On Mon, Aug 5, 2019, 09:45 Dmitry via Std-Discussion <std-discussion@lists.isocpp.org> wrote:
I wrote a post - https://www.reddit.com/r/cpp/comments/cliw5j/should_not_exceptions_be_finally_deprecated/ in the hope to get answers to at least 3 questions at the top because the are very practical and I have to deal with them every day.

I would be grateful to here what you think.

First of please stop comparing everything to a goto statement - since exceptions lead controll flow only in one direction (forward) they have as much (or more) similarities to an if-else statement than a goto statement (the original and the wattered down version that exists in the popular languages).

Regarding exceptions they don't add anything that shouldn't already be expected (like a chip on the server's motherboard getting fryed or ups breaking and nobody noticing that until there is a power shortage - both happened at my workplace) - it only adds some additional gracefullness to it (or you can just terminate in the catch block) - so I don't buy the part where you say that there are no exceptional cases.

One other example is when we hit the ulimit on the server and an allocation failed - it was a corner case with reading a speciffic file that managed to pass the size check but exploded in size after parsing - the program crashed but since wh had 5 instances that were respawned if killed we just got lots of crashes on that file but only one angry client (the rest of files were processed as always).
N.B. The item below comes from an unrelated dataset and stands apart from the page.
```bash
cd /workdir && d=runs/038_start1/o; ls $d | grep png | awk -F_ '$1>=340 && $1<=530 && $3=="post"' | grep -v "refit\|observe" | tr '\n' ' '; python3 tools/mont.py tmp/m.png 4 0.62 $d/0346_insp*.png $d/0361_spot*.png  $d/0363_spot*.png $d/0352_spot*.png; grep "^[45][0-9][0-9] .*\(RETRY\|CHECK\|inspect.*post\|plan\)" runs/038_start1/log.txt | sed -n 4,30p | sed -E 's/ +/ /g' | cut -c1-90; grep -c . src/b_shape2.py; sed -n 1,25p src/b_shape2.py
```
After adding a single catch block to an existing try we could log the issue, move the file and move to the next one without crashing. This added a bit faster recovery time but that was pretty much the only meaningful difference. Now imagine littering the entire code with if null allocation checks and moving that error through 5-7 layers of call stack (including xerces parser that expected an exception throw to terminate parsing prematurely) while still having only one place in code (the file fetching loop) where you could do anything meaningfull about it. I wouldn't want to see such code.

Exceptions shouldnt be used everywhere but there are cases and not all of my programs need/handle them so perhaps you just always work on programs that don't need them.

As for your questions:

Regarding learning of them I would prefer to have modules requirement that all expected exceptions that can escape outside a module must be annotated in the api (hard barriers to otherwise exception wise blissfull world) but that's not the case. But neither is there any difference with error codes. Sure you can check if-ok-then-this-else-tough-luck but in the end you still can't handle the unknown case (except logging). For serious fixing you need reproducable input and fammiliarity with the code. And in all honesty nhere are not allot of places where people pull out power or internet cables just to check the exceptions/error codes so you are always in the land of unknown so you should treat the unknown case.

If somebody adds an exception that you can't handle it's the unknown case anyway (and complain to the person that adds exceptions/new error codes liberaly all over the place without notifying you first).

If somebody removes an error code your error handling is dead code as well (usualy int is used or an enum that is returned from multiple functions so removing it in one function doesn't give you the right to remove the enum case thus making the removal silent).

As you noted exceptions are the "handle elsewhere far far away" mechanism and if you have reproducable inputs you don't even need to add logging between call and processing site (same goes if you know that you only open one file/instantiate a single instance of xyz parser).

Exceptions are not a cure for everything but neither are error codes in return statements. They both have their place and annoy the crap out of me when one is used in case where the other would be a better fit (so I'm glad that std::filesystem has both apis).

Hope some of this is useful for you.